If you call __syncthreads() or __threadfence() within some conditional code (i.e., code which not all threads will reach), the resulting behavior is undefined. You’ll need to modify your control flow a bit to avoid that.

Thanks a lot,

I heard about __syncthreads() within conditional code. Is it really a problem if a thread returns in between? I’d like to do some more testing around this… or maybe someone already did?

Now I’ve found the answer to my question (indeed in the cuda reduction paper!):

http://developer.download.nvidia.com/compute/cuda/1_1/Website/projects/reduction/doc/reduction.pdf

page 4: “But CUDA has no global synchronization.”

And they explain why:

__threadfence() allows your writes to be visible by all threads running at that specific time on the GPU. The GPU can hold a limited number of living threads, and other threads can be waiting to be spawned. In that case, it’s oubviously not possible to expect global synchrnonization (like I did!), and there is no way for the first running threads to read what the last one wrote!

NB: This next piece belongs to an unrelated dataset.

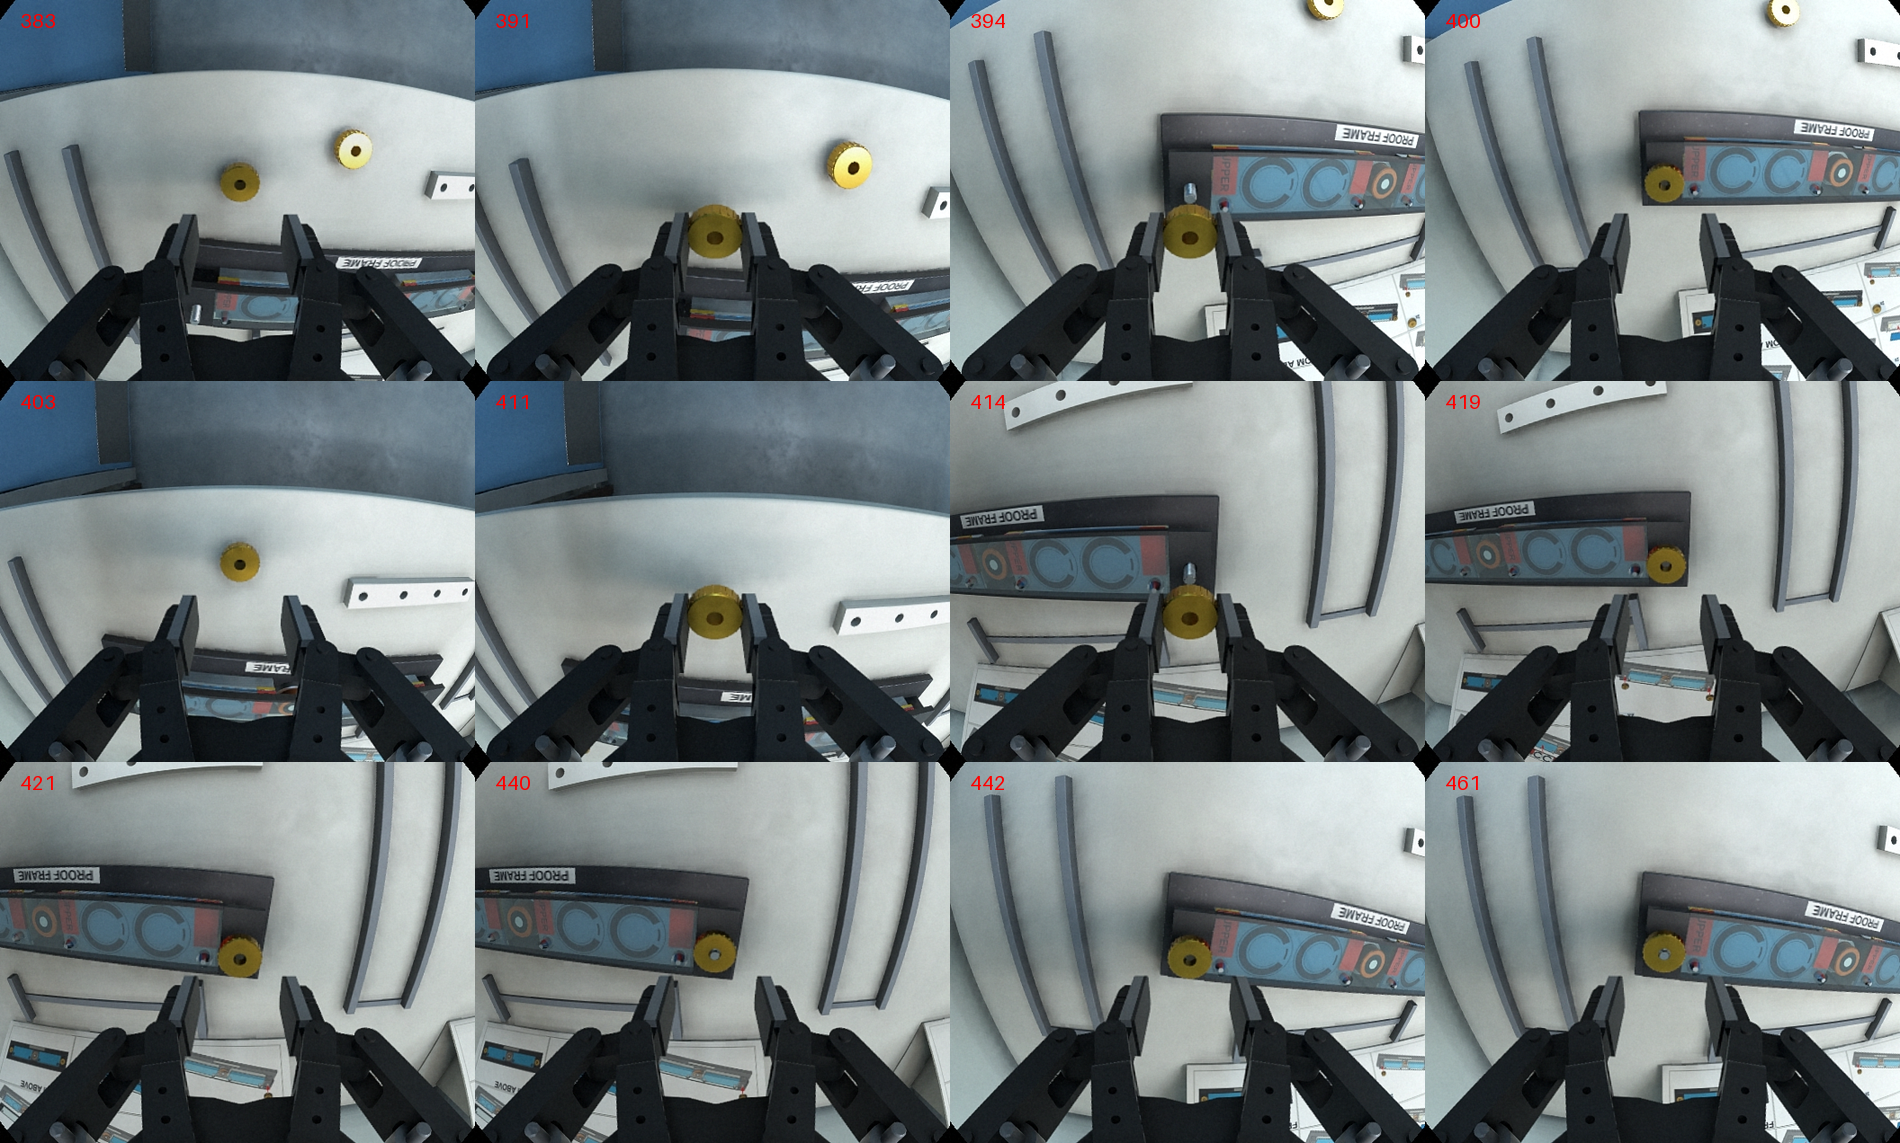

And no, the reduction I’m looking for is not just a typical reduction scheme; I need to keep the intermediary values.

Then you’re looking for a “scan”, not a reduction. There’s an example project for this in the CUDA SDK, and I believe Thrust includes “scan” functionality as well.

Hello,

I am not sure what is the problem in your case, but I have successfully used the example from the programming guide (section with the threadfence() functions) for doing a sum.

First there is summation (reduction operation) inside each block, then use thread fence to write the results (one number for one block to the global array). Now there is an array of size equal to the number of blocks, which I sum again to give one number using on block only.